IQ tests

Fair enough. Well, since you would like to know, I’d check out some torrent sites. They’ve got quite a few decent IQ tests there (supposedly used in various organisations e.g. academia, military, workplaces etc.). They’re usually divided into 3 parts, 60 minutes each, but that varies. I think you would get a better estimation although they are rather boring. There’s also a certain disadvantage in working with some questions where, if you are reading it off a computer, and writing your answers down on a piece of paper, there would be lag created in constantly looking up and down, so, it might be a good idea to print them off.

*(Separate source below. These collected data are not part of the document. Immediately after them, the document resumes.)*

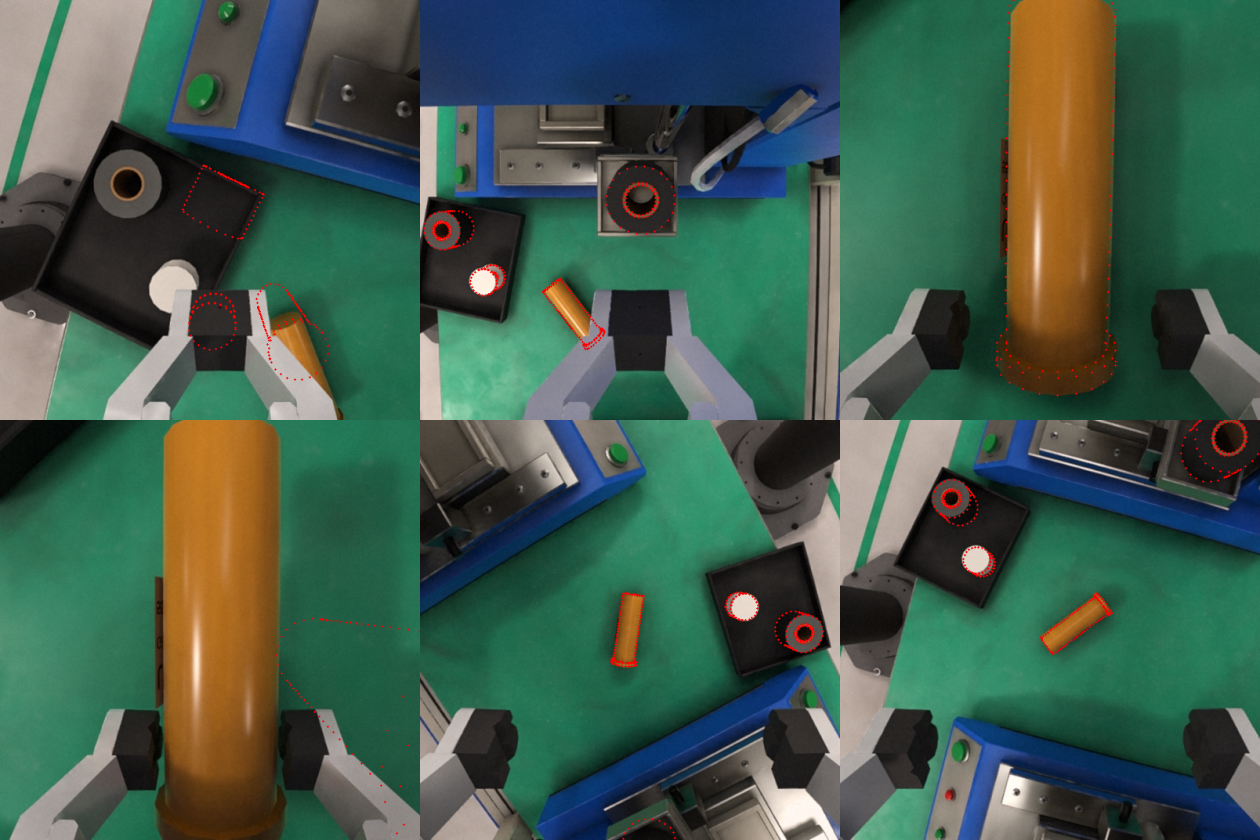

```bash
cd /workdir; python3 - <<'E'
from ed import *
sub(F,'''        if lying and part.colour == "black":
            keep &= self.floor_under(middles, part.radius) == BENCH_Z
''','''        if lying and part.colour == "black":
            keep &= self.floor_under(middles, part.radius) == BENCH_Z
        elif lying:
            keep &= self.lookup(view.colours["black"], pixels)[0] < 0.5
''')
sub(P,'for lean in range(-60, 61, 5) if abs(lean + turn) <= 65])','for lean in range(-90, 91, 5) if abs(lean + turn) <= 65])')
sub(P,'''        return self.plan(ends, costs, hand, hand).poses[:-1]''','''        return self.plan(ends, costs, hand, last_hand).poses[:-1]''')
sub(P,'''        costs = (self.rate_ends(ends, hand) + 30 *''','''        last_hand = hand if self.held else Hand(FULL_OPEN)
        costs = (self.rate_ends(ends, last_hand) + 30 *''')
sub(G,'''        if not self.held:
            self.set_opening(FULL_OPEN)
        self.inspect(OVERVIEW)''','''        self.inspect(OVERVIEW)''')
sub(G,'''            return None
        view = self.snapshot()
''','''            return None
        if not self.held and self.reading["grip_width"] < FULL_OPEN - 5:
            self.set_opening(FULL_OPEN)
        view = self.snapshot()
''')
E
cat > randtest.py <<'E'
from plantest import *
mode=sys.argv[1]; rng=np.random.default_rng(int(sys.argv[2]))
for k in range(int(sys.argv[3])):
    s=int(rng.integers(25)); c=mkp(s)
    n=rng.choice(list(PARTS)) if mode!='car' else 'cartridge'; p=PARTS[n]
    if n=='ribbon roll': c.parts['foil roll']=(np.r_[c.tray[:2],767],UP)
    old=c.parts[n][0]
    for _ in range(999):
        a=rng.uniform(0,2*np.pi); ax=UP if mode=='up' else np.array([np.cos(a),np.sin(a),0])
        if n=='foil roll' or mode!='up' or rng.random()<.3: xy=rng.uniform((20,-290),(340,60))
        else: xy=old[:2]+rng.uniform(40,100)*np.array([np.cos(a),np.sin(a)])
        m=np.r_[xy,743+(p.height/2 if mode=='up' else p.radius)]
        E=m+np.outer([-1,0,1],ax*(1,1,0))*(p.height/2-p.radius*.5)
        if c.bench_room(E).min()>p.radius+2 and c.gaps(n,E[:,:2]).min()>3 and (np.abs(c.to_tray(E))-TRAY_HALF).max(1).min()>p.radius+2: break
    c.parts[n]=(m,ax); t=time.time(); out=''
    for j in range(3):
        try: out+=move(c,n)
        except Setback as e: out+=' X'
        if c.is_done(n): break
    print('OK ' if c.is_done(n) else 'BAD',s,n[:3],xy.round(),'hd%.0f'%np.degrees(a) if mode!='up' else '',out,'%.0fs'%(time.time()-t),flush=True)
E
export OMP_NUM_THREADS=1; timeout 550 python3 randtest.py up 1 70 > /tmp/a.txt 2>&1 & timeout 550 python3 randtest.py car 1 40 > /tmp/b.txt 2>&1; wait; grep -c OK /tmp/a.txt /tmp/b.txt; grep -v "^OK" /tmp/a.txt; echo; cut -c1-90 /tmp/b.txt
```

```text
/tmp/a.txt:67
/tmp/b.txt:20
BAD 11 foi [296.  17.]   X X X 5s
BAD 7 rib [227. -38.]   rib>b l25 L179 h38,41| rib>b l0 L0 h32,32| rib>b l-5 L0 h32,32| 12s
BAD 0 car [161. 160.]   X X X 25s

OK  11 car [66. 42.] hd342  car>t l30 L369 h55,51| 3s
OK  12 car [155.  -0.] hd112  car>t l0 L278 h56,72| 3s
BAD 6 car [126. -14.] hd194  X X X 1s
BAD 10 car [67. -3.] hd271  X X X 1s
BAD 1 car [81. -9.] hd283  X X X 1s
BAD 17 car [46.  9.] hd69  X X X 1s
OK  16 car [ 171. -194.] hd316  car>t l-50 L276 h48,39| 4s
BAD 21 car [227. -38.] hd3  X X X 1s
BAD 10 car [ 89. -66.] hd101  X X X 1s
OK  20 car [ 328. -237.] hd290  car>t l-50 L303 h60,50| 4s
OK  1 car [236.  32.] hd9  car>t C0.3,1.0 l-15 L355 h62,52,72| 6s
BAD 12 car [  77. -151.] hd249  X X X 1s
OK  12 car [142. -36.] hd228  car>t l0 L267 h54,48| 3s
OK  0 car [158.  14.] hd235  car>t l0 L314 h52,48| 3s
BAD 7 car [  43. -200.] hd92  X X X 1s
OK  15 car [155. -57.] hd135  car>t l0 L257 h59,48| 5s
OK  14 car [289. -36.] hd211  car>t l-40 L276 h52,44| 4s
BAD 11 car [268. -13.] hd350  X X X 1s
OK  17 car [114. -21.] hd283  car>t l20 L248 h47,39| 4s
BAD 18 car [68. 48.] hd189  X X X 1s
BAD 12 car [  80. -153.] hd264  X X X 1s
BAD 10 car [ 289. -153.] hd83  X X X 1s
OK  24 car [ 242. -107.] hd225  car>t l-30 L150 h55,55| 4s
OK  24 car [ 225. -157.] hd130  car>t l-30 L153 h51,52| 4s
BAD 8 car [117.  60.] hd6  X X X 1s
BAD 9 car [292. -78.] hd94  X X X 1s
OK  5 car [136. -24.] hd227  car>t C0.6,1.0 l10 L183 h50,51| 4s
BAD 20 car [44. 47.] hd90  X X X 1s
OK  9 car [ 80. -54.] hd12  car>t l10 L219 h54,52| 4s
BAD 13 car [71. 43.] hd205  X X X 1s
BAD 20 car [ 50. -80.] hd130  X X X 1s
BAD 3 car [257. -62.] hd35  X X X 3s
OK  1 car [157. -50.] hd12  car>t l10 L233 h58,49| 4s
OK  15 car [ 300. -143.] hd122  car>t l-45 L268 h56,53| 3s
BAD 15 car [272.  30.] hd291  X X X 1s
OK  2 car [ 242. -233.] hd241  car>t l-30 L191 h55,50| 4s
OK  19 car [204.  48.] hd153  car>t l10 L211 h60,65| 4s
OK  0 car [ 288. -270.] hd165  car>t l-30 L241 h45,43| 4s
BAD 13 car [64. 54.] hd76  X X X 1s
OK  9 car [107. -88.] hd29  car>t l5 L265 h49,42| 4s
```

Oh, and that’s a lousy idea of fun, gib.

Yes, you can, for no, I didn’t. And note that I listed my score for test #3 as 195 there, meaning I conceded not having known the right answer to the last question, which was the only one I “cheated” at. I still think I deserve the 198.75 though, considering Wendy guessed some questions. If I hadn’t cheated, I’d have flipped two coins. (This does presuppose there’s no way to “intuit” the answer to such questions.)

Have you tried taking tests 1 and 3? Test 1 especially: impossible to score higher than 136, which means the 140+ range is completely out of reach. I suggest you take it and see how much it strokes your ego.

It might be a difficult test but it still isn’t a standard IQ test.

What’s the point of getting a result on a website with a distinct scoring system and an insignificant sample size? That’s not what people are interested in (well, unless they have dishonest motives and end up declaring that the results of such sources are their actual IQ scores or perhaps they simply wish to compare with others in their vicinity), they are interested in the (common) standard that is used (like the ones Jared Taylor and other popular researchers refer to/utilize), since the result one gets on such sites is not comparable or reflective (at-least until one goes through the trouble of finding connections between the two and posits equivalencies) of the fixed standard, or at-least one verified to be a suitable alternative.

Is anyone here paying attention to the extreme variation in results from one test to the other, the lack of time constraints, or the lack of a standardized structure? Simply unreliable.

I know, or at-least I hope, everybody here realizes this.

I had no choice but to guess. Did you not understand my reason why? I am on a psychiatric drug which labors my thinking and the more I push it, the worse the headache. I don’t see any comparison between my guesses and your cheating.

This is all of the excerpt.